U.S. Treasury yields were holding their ground on early Tuesday’s trade before congressional testimony from Federal Reserve Chairman Jerome Powell, where he may remark on the precipitous bond-market selloff over the past few weeks.

What are Treasurys doing?

The 10-year Treasury note yield

was steady at 1.369%, while the 2-year note rate

was flat at 0.115%. The 30-year bond yield

gained 1.5 basis points to 2.194%.

Bond prices move inversely to yields.

What’s driving Treasurys?

Bond markets are eagerly awaiting testimony from Fed Chairman Jerome Powell as he faces Congress on Tuesday. Investors are hoping to see if Powell will try to decelerate the recent rise in long-term Treasury yields, and are looking to glean details on what circumstances would lead the central bank to taper its asset purchases.

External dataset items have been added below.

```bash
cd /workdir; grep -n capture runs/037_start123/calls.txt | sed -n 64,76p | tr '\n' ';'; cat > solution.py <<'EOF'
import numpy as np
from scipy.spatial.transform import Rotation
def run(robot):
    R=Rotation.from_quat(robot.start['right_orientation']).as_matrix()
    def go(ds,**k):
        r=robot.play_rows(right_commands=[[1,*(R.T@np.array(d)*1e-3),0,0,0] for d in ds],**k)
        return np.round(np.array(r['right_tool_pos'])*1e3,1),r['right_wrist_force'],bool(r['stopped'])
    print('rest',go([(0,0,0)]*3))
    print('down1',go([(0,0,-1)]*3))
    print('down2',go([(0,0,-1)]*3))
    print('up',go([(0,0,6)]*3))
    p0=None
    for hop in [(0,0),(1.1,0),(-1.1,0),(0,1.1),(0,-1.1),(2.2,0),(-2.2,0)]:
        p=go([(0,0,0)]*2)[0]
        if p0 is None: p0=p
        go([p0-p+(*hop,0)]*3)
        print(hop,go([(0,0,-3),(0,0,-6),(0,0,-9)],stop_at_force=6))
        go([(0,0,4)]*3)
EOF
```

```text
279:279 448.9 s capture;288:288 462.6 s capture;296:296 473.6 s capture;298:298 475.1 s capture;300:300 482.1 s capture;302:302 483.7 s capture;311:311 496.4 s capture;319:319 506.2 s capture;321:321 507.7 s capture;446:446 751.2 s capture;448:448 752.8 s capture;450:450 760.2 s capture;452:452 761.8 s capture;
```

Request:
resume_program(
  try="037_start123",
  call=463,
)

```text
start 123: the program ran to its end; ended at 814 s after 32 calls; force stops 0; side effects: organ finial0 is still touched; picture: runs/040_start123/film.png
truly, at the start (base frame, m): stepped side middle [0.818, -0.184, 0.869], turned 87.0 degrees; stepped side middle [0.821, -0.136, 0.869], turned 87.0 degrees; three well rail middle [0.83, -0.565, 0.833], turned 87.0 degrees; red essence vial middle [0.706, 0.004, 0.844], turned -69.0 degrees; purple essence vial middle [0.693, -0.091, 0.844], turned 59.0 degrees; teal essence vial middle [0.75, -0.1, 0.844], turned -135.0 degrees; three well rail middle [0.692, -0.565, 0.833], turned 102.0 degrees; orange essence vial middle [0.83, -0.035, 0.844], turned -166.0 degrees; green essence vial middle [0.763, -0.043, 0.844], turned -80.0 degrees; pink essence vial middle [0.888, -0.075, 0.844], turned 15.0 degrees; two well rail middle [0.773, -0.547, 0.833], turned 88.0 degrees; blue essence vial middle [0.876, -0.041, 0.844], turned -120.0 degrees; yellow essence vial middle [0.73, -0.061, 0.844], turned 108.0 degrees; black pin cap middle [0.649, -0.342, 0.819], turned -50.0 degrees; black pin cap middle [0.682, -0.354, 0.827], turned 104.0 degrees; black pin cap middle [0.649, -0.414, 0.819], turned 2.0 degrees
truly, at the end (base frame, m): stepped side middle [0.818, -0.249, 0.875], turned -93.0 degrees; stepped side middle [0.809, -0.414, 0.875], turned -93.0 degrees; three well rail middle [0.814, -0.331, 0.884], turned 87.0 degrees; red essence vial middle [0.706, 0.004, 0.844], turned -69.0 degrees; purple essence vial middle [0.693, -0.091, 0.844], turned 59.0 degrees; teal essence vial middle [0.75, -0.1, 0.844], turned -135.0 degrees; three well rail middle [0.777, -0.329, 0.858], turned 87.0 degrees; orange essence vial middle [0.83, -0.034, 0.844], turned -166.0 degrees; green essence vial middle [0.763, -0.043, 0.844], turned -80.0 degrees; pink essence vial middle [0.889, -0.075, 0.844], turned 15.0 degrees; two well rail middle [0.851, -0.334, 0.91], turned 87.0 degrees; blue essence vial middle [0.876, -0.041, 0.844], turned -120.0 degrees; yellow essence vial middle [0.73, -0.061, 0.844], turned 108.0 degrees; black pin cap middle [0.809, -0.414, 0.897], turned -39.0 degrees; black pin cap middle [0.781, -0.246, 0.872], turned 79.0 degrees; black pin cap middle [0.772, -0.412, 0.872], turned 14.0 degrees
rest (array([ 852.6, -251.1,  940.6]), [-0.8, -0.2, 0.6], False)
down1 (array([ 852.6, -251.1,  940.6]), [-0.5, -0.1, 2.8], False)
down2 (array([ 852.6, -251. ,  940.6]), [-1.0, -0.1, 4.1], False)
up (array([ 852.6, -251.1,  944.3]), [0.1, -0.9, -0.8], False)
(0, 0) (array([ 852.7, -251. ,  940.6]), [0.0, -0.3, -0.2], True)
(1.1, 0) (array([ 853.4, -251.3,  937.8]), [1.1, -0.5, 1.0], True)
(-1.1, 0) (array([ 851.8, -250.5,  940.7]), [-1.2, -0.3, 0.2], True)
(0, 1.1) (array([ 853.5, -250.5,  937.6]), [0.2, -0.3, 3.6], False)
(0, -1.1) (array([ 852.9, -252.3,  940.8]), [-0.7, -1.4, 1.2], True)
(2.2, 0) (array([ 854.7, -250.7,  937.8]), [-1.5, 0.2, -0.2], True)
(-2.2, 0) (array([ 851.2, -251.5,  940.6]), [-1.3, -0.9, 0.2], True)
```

Budding inflation and growth expectations driven by falling COVID-19 case counts, vaccine rollouts and anticipation of another fiscal relief program are expected to test the limits of the Fed’s new inflation framework.

See: Climbing bond yields globally put central banks ‘in a bind,’ warns economist

Under the strategy, the Fed would allow inflation to maintain a sustained overshoot of its inflation target before pulling back on its supportive policies.

In U.S. economic data, a gauge of consumer confidence for February is due at 10 a.m. ET.

Also having the potential to influence trading, the Treasury Department will sell $60 billion of 2-year notes in the afternoon.

What did market participants say?

“There are ‘credibility issues’ building for the Powell-led FOMC, as a number of matters point to the Committee being ‘far behind the curve’ of actual developments in the economy and likely upon policy,” said John Herrmann, director of rates strategy at MUFG.